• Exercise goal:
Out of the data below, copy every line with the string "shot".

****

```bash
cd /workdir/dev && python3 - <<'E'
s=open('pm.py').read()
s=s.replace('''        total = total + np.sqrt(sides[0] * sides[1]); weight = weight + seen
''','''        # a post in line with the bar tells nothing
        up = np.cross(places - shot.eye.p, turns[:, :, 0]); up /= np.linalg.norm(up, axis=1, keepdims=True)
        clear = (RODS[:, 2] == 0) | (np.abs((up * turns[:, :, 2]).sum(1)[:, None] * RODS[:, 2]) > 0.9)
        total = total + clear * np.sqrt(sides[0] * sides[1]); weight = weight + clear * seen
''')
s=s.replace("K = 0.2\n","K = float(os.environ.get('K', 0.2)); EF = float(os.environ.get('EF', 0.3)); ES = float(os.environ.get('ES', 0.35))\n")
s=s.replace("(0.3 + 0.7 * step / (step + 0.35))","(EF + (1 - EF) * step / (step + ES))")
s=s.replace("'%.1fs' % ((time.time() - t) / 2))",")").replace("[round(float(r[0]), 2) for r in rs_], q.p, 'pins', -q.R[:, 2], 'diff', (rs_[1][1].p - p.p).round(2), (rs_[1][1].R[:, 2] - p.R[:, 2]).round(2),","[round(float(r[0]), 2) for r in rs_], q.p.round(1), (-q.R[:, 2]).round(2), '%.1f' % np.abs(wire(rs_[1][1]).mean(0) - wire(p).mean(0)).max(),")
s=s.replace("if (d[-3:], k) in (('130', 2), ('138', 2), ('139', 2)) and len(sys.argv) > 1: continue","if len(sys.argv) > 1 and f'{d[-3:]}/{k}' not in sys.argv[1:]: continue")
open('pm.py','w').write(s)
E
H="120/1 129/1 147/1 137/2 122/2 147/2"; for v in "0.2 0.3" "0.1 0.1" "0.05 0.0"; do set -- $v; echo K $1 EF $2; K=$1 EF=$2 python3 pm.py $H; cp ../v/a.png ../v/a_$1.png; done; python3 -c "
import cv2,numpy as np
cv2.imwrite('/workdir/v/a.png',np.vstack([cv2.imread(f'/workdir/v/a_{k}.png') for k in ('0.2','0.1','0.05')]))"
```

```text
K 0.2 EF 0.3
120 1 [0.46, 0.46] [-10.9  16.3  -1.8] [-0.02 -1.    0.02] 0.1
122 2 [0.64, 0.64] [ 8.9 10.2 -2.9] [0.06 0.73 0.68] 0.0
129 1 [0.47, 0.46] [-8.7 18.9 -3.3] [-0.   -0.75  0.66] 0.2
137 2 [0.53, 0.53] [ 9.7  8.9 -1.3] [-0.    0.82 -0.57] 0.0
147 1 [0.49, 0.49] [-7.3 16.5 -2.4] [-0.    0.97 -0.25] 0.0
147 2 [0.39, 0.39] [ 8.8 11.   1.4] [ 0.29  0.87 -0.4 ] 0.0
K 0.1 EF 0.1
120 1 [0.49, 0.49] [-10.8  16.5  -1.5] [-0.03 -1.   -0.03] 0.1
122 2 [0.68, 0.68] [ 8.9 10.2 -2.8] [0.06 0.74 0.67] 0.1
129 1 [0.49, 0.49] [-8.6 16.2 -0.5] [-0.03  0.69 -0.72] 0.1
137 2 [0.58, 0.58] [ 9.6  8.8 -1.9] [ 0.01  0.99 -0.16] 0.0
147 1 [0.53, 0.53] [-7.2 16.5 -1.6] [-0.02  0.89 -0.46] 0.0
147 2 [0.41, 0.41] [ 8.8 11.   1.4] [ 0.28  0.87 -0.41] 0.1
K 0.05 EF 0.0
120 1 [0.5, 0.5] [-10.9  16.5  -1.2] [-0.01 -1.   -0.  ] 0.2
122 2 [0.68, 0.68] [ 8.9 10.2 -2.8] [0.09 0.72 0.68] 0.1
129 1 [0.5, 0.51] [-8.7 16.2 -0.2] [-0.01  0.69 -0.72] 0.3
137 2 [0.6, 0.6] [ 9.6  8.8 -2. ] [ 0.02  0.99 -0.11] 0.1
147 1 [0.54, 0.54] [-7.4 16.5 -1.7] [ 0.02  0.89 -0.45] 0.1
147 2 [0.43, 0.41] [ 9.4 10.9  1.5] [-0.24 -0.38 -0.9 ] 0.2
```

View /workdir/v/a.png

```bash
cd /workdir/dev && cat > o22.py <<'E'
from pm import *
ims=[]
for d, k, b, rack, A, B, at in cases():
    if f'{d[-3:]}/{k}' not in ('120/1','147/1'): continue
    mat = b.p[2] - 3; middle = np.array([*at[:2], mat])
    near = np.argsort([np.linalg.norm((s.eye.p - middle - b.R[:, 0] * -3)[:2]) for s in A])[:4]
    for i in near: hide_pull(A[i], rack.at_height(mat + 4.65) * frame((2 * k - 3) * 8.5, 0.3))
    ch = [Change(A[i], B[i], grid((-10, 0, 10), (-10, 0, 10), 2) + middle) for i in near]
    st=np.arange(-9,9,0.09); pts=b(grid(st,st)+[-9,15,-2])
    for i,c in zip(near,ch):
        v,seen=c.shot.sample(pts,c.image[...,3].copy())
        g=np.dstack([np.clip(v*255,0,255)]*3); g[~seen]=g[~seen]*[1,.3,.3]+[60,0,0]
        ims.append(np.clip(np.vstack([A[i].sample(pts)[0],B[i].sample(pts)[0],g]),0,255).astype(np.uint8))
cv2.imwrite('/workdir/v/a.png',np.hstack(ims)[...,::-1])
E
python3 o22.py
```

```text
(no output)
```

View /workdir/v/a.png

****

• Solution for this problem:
        up = np.cross(places - shot.eye.p, turns[:, :, 0]); up /= np.linalg.norm(up, axis=1, keepdims=True)
        v,seen=c.shot.sample(pts,c.image[...,3].copy())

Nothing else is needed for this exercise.